Our results indicated that species such as box elder (Acer negundo) and coyote brush (Baccharis pilularis), two common riparian species whose seeds are dispersed by both wind and water, readily recruited at many of our study sites. Additionally, we found many native species of vines had established at these sites that were not planted as part of the restoration, including wild grape (Vitis californica), clematis (Clematis ligusticofolia), Dutchman’s pipevine (Aristilochia californica), and poison oak (Toxicodendron diversilobum). We know that these species were not planted at these sites by looking at the historical planting records, which indicates that seeds were therefore carried into plantings by wind, water, or animal movement. This increase in native species diversity is important to our understanding of how restoration habitat matures and evolves through time. The establishment of native vine species can increase the structural diversity of habitat and provide additional food sources to many wildlife species, including neotropical migratory birds and terrestrial wildlife.

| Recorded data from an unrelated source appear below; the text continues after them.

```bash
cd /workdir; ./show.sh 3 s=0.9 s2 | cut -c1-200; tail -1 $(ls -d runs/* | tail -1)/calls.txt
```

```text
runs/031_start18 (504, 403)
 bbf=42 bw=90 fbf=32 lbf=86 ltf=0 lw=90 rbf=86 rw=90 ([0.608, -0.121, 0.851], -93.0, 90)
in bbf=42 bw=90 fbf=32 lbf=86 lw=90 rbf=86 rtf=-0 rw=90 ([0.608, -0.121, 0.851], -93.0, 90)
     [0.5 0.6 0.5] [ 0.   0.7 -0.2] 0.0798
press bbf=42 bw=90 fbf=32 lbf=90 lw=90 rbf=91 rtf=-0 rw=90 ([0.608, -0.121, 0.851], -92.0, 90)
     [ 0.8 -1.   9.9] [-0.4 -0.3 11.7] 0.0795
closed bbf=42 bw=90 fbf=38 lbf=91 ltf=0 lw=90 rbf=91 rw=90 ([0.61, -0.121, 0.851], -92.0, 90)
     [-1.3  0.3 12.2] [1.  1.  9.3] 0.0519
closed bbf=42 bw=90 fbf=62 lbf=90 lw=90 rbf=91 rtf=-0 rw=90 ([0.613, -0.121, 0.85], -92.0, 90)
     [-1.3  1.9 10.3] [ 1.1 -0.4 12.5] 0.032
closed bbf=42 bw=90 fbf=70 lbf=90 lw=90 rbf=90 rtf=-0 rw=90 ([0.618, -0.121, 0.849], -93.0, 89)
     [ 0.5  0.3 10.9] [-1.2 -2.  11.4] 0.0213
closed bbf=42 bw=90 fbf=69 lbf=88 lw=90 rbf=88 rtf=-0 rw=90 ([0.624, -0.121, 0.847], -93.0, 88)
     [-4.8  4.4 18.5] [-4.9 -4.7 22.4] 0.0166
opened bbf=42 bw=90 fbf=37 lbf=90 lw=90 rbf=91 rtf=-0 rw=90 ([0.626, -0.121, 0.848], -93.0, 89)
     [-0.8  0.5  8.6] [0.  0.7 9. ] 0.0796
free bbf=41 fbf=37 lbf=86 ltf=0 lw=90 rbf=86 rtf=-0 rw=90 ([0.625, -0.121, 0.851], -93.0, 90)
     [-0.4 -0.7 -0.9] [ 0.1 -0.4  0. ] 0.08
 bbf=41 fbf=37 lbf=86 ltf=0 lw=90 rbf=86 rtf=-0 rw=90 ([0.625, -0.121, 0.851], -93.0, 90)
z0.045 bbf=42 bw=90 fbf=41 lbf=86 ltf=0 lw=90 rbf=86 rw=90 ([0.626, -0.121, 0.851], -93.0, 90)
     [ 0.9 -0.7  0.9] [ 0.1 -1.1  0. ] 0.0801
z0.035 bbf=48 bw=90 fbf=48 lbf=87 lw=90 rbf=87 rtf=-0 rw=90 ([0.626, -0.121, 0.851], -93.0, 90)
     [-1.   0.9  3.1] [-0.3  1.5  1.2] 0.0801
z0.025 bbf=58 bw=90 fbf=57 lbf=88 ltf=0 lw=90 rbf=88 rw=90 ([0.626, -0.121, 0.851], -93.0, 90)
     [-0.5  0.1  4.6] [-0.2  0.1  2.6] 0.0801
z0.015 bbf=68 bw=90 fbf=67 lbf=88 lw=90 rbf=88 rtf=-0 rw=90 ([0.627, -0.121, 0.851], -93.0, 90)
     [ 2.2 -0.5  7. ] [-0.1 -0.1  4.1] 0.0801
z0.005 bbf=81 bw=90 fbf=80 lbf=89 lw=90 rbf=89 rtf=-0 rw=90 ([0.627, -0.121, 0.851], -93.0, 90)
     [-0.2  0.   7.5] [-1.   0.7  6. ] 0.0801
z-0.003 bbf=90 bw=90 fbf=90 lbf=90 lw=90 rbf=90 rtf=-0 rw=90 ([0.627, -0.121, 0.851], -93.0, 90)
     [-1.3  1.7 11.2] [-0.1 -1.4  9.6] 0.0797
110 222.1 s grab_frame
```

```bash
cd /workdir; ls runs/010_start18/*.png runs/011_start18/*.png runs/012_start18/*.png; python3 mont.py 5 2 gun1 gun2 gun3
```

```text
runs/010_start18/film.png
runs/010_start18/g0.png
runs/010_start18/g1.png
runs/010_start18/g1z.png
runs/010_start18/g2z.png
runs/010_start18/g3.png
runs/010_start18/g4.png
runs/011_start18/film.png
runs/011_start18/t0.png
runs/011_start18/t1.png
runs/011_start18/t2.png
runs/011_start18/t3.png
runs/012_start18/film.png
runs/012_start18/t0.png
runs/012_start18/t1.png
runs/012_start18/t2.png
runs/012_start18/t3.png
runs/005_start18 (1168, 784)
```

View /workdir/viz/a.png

Understanding how restoration plantings change through time arms us with the information necessary to make long term predictions about the suitability of these large-scale projects for wildlife for years and decades to come. To share our results with the rest of the restoration community, River Partners is pleased to report the submission of the manuscript for the pilot study of the Long-Term Monitoring Program has been submitted for review to the scientific journal Restoration Ecology and will post a copy of this manuscript on our website upon publication.

In addition to this initial pilot study examining horticultural performance of restoration projects, River Partners initiated an avian monitoring component to the Long-Term Monitoring program in the spring of 2010. The avian monitoring component of this project aims to correlate specific restoration design elements with avian diversity data to help inform future restoration design and ensure that projects are meeting their longterm objectives. Avian monitoring has been conducted for two years, and River Partners will begin to analyze these data in the summer of 2011.